Шурка смотрел на нее и побаивался, что она его спросит, не он ли крал кур у нее этим летом, но Щербова, глядя в листки, записала еще кое-что о печах и надворных постройках, сложила бумажки, простилась и двинулась к главному.
Скоро опять Шурка начал учиться. Отец поступил в сельсовет на поселке при сахарном. Кроме того, он писал заявления для тех людей, у которых во время гражданской войны было что-нибудь забрано и им хотелось теперь получить возмещение, и за труды брал натурой.
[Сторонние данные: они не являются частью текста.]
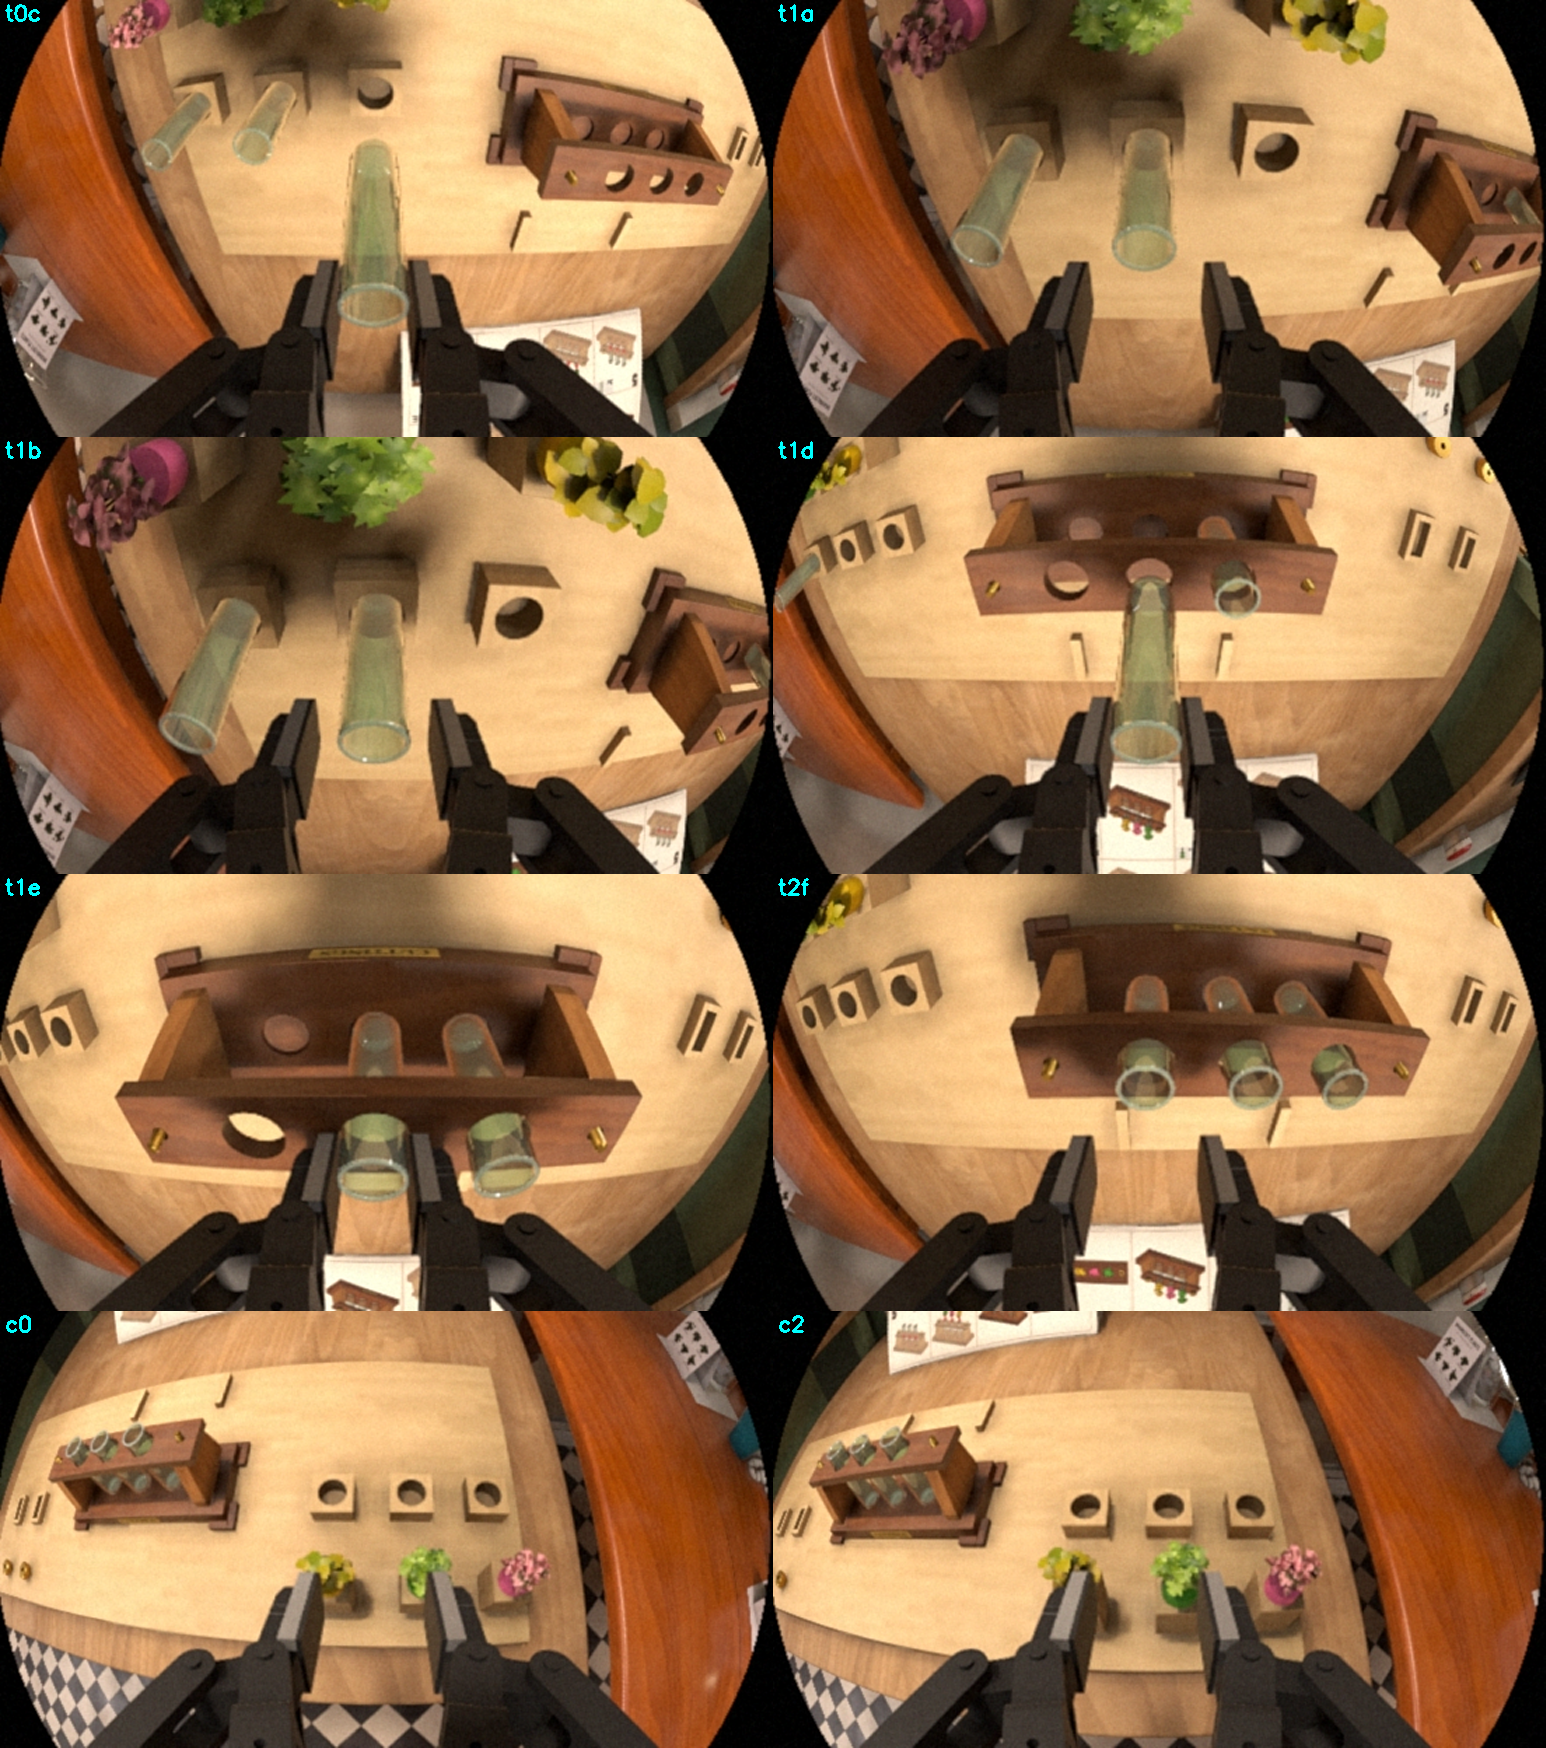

Он был теперь в доме хозяин, Авдотья обо всём с ним советовалась и возилась с ним так, что смешно было видеть, а Шурке теперь от нее был такой же почет, как Маришке с Алешкой, которым она столько лет говорила, что Шурка для них – как отец.
– Ничего себе, – думал он, – здорово.
Ученики его класса дрались с другим классом и всюду носили с собою резинки, к которым привязаны были железные гайки. Они дрались в школе, и вечером, встретясь на улице, снова дрались.